Throughout my mental health journey, I’ve repeatedly run into an obstacle, which I will loosely dub ‘I’m not sick enough to deserve help’.
Whenever I would think about getting therapy or talking to anyone about what was going on, I’d say, ‘Well, I’m still going to uni and getting my assignments done. I don’t take drugs. I can leave my house. I might be depressed, and having panic attacks every other day, but I can sort it out. I just need to stop being lazy.’
I think a lot of us take that perspective on our mental health. But let’s flip it so we’re talking about physical health, instead:
‘I hurt my leg a few years ago, but I can still crawl around to places. It’s not ideal because I have to drag this dead weight around with me, and I can’t put weight on that side. Still, it can’t be that bad, because I can use the other leg. I’m not gonna bother getting it checked out until I lose function in both legs. I’m just lazy and need to work harder.’
Sounds dumb right? Granted, lots of us do ignore our physical health for too long, but I don’t think it’s as normalised in our society.
LBR. I’m a self improvement junkie.
There’s honestly a lot to be said for getting too invested in self-improvement; it can become a compulsion, something to strive for that feels good but at its heart is simply about thinking of yourself as deficient somehow. From when I was sixteen I was obsessed with productivity blogs and books such as Getting Things Done, 7 Habits, etc etc.
These days, I’m sure my desire to find the “perfect” productivity method was an attempt too control anxiety about my grades or whether I was good enough in my academic work (I’ve written about it more here).
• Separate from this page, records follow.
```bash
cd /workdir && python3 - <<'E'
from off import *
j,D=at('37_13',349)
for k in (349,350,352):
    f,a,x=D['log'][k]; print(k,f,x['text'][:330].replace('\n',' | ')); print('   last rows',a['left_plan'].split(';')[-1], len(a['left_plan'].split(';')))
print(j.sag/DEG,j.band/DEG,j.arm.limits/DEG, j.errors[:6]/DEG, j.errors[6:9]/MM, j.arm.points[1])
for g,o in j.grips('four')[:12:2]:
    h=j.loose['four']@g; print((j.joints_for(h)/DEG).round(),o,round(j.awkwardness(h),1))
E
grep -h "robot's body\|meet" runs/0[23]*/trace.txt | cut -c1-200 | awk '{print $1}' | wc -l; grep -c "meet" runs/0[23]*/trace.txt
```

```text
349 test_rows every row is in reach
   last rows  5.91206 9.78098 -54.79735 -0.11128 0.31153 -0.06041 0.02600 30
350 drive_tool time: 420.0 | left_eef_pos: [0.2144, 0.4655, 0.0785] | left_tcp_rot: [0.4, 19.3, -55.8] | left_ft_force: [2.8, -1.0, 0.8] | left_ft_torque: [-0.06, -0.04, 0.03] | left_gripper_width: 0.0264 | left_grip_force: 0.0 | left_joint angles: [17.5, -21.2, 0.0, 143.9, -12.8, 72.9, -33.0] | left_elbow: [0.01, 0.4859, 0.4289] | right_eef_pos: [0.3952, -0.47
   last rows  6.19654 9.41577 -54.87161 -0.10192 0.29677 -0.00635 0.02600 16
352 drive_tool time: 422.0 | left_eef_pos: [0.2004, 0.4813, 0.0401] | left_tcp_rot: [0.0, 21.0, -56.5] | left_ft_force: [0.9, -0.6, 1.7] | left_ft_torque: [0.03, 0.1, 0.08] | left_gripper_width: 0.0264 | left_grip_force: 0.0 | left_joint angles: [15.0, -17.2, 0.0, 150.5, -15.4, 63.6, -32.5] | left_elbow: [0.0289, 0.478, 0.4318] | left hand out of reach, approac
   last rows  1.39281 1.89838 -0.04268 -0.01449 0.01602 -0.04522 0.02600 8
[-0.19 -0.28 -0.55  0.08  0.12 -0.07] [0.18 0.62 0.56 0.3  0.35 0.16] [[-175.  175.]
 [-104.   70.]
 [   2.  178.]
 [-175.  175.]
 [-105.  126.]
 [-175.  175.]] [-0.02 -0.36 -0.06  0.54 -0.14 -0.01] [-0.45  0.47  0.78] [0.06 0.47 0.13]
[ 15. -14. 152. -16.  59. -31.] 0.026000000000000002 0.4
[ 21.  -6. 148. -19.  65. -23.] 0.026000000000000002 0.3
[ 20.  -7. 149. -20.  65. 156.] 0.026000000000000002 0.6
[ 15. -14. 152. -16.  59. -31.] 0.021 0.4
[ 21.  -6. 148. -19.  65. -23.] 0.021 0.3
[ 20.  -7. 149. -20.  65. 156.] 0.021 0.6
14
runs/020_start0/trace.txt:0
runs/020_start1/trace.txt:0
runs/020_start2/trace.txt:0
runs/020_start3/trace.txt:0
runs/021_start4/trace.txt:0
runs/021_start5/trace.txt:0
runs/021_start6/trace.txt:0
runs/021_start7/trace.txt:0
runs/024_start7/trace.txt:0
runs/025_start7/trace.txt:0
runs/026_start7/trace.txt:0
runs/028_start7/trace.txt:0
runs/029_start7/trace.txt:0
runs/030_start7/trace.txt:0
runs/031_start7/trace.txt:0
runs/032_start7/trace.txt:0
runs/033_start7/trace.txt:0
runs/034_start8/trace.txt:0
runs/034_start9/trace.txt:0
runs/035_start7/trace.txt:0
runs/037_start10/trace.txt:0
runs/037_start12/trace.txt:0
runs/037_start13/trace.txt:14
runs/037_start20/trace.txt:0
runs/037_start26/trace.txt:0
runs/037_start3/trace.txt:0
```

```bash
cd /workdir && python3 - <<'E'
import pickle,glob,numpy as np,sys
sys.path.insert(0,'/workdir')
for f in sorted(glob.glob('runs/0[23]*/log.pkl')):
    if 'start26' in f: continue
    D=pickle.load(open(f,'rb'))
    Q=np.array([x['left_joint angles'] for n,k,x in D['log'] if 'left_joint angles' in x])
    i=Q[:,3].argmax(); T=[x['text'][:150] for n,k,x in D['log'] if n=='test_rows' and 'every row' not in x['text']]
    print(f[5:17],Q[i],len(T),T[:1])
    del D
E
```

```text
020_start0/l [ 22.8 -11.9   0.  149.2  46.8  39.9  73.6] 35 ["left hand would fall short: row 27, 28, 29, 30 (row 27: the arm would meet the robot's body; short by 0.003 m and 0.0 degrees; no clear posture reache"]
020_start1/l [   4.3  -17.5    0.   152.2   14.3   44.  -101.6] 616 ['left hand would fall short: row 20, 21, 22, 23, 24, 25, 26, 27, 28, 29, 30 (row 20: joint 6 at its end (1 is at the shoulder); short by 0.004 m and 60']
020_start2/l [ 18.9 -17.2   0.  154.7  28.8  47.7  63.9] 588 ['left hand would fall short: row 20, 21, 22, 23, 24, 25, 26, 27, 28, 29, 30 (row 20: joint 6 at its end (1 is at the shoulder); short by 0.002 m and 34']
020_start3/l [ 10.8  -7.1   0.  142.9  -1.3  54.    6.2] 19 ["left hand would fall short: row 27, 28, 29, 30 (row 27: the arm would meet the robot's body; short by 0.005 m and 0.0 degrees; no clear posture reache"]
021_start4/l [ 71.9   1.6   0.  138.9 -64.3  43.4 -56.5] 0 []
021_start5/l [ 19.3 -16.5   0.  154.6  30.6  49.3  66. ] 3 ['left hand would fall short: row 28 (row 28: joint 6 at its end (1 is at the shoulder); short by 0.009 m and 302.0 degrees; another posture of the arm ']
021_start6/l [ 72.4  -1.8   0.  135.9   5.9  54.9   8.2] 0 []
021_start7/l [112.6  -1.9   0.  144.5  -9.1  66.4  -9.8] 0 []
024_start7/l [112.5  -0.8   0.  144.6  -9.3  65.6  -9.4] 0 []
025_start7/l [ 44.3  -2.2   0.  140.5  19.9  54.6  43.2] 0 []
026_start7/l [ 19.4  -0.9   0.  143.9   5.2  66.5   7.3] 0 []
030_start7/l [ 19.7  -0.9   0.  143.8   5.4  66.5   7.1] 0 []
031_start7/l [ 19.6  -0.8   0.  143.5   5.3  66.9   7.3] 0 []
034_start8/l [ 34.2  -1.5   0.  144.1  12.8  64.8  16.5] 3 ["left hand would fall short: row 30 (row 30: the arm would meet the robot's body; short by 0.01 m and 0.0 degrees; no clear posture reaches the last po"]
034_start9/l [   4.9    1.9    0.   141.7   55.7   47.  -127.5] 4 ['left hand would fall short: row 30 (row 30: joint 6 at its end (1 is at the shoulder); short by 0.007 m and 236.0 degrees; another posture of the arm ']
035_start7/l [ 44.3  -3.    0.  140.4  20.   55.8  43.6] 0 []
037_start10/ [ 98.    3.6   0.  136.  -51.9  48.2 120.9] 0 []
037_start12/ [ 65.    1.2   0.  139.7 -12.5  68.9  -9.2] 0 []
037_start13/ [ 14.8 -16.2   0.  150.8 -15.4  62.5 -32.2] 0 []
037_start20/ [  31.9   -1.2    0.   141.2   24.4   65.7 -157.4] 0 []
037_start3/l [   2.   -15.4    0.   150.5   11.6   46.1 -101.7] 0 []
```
It was never enough.
Regardless, in small, careful doses it can certainly be useful. I try not to engage in this as a compulsion, i.e. when I’m feeling sad or worthless, or as a distraction from some feeling or activity. I use them to help me live by my values, to strengthen my boundaries, and learn about how to care for myself better. Gratifyingly, this has become a lot easier as the content I consume is generally based in mindfulness and values based living.